LISBON (Reuters) – The time is ripe for euro zone countries to deepen the monetary union and strengthen the currency’s global role, but they still have to overcome differences on fiscal instruments for a future common budget, the head of its ESM bailout fund said on Friday.
Speaking at a conference in Lisbon, where Eurogroup chairman Mario Centeno made a similar call, Klaus Regling said the ESM’s discussions with investors had shown that they are closely looking at the topic of the currency’s global role.
“If we succeed in deepening monetary union further, that would certainly also help in strengthening the euro’s global role and I believe the time is right to do so,” Regling said, adding that it would also help protect Europe’s interests.
Speaking of a future budget for the 19 countries that share the euro, Regling said “there are good reasons to also talk about a fiscal instrument for macroeconomic stabilization in this context”, but member states were still “far from a consensus on this”.

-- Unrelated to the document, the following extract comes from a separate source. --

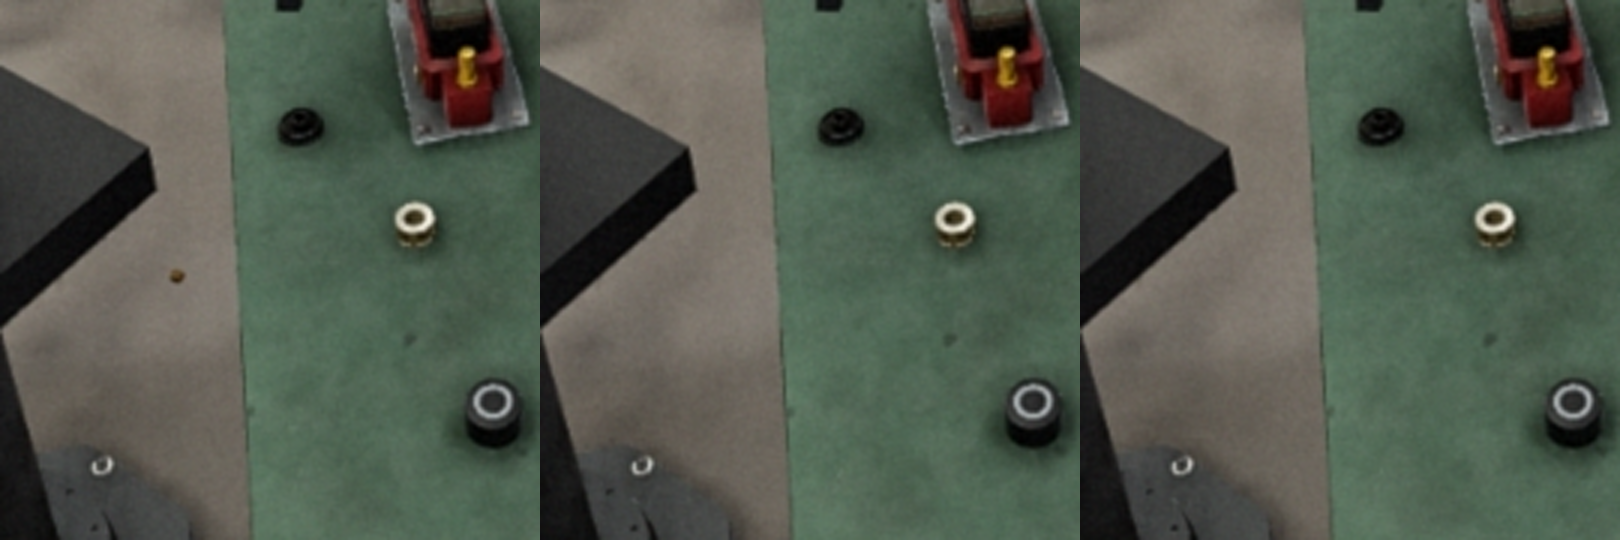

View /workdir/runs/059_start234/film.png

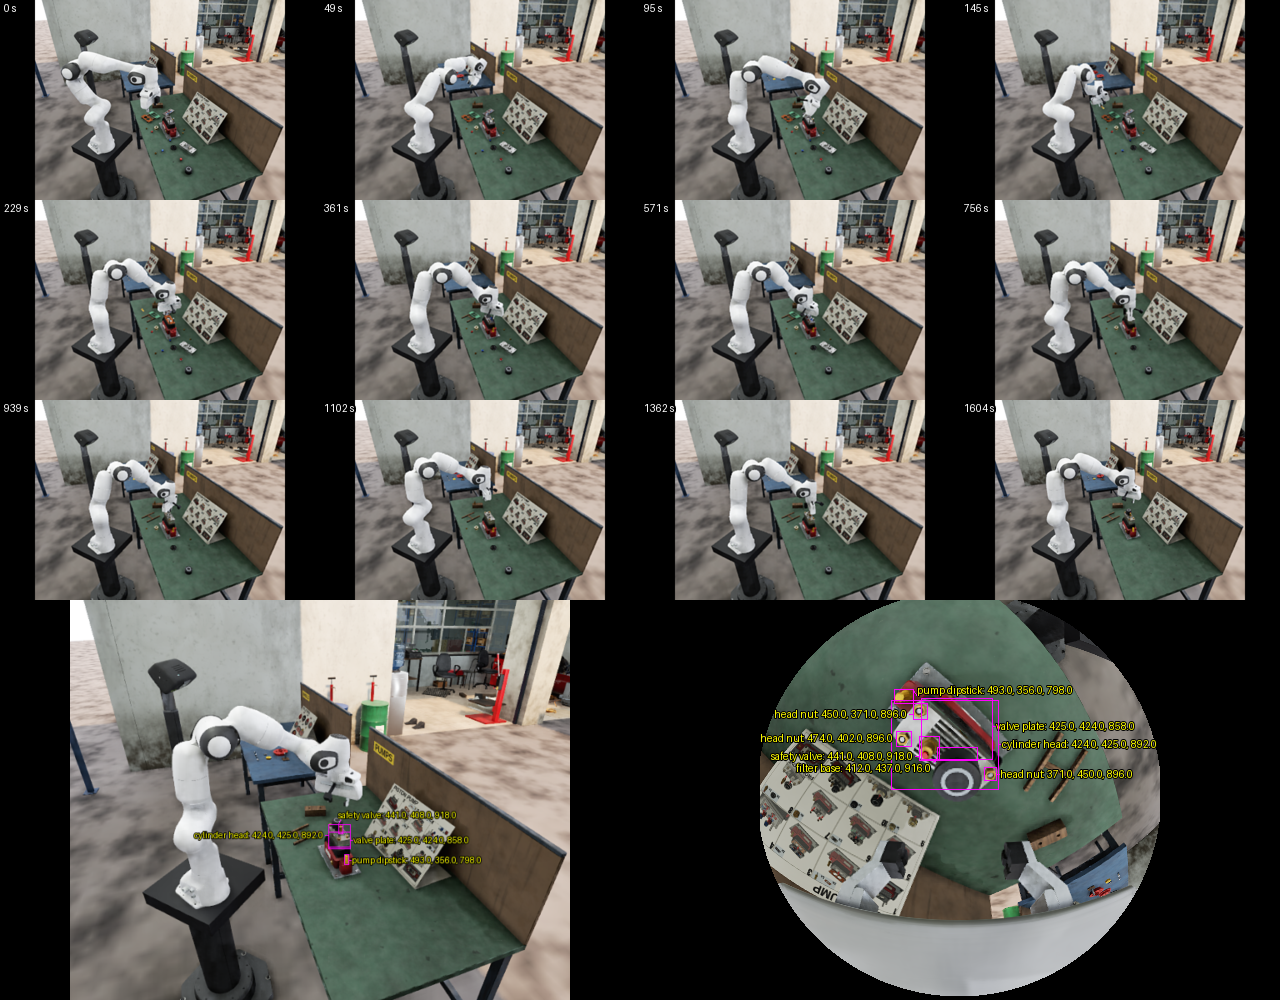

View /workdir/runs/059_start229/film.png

The idea of the budget, which should support reforms and investment with grants and loans, is to be fleshed out by the Eurogroup over the next three months and fully presented in June.

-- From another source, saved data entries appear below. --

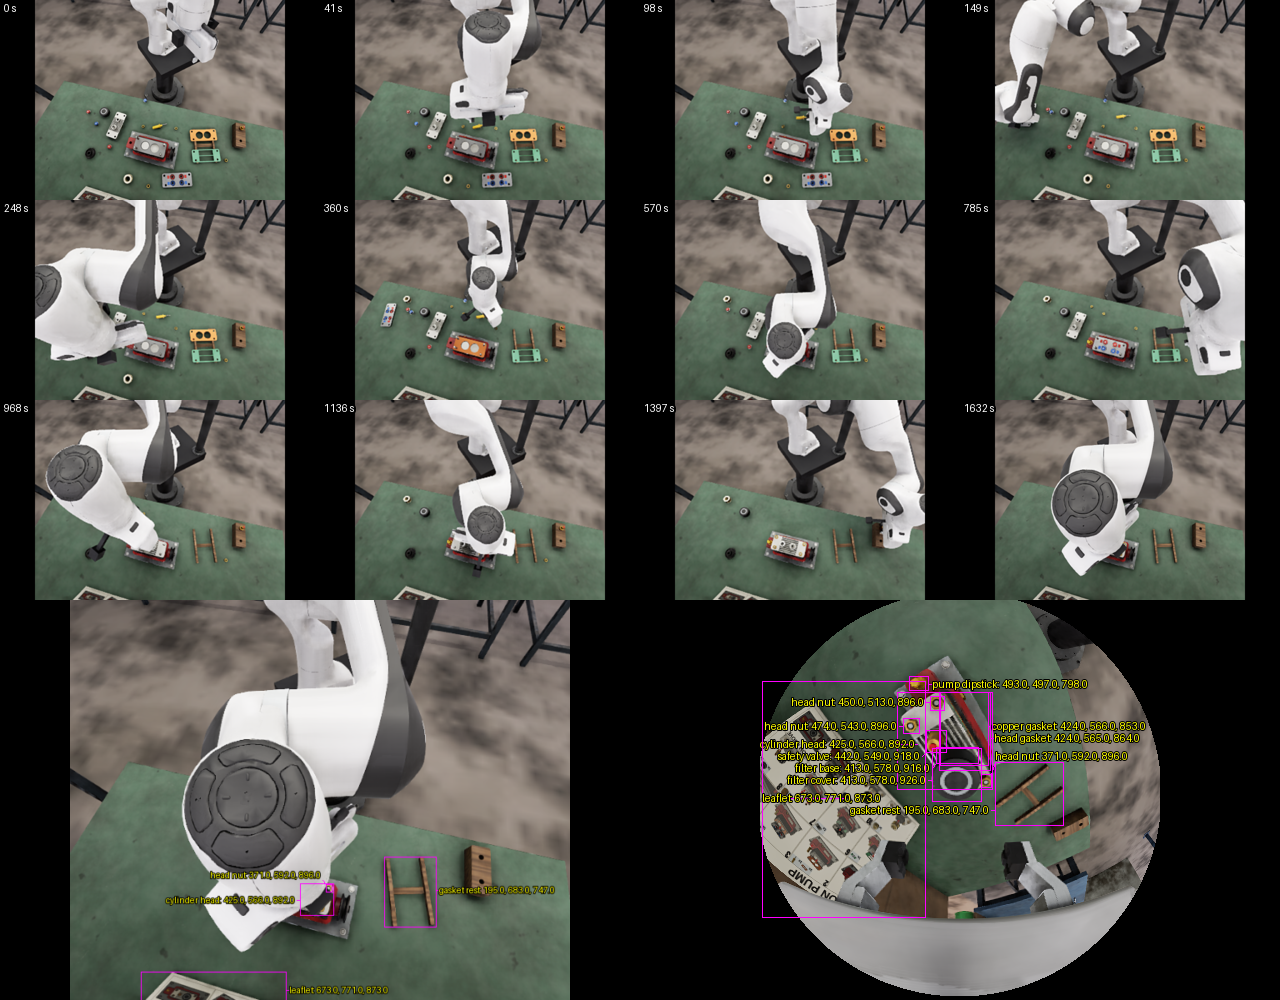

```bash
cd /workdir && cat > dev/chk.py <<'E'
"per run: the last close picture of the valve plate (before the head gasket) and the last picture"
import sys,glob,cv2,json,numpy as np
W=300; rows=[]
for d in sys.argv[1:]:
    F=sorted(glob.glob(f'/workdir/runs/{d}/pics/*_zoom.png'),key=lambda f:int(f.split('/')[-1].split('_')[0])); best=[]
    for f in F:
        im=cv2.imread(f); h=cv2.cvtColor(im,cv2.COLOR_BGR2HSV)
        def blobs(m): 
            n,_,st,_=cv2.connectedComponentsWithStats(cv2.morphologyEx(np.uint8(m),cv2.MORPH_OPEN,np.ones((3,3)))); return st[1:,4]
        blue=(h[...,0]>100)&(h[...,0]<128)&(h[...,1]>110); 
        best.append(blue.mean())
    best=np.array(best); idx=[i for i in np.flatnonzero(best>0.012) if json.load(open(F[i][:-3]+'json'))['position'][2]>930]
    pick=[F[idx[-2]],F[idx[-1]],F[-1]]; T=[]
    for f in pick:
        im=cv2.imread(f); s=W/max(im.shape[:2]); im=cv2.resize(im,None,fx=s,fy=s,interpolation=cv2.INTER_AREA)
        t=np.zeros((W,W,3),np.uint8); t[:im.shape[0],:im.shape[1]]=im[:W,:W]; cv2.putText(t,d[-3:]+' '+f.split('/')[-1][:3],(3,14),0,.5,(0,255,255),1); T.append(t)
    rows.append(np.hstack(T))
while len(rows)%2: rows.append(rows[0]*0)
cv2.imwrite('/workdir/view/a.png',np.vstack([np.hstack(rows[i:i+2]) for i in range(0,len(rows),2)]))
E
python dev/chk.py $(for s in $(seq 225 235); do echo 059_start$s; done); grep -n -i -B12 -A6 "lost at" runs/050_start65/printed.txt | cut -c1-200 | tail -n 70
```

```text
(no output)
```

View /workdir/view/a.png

Regling also said that despite the current lack of consensus on another issue, of a common deposit guarantee scheme, he was “confident that a European deposit insurance scheme will come eventually”.
The common insurance scheme is important for the completion of the banking union, one of the pillars of the euro zone reform aimed at deepening the economic integration of the single currency area.
Earlier, chairman of euro zone finance ministers Centeno said global uncertainty stemming from the risk of trade wars and dismantling of international alliances meant that Europe has to give its currency more prominence alongside the dollar by completing the economic and monetary union.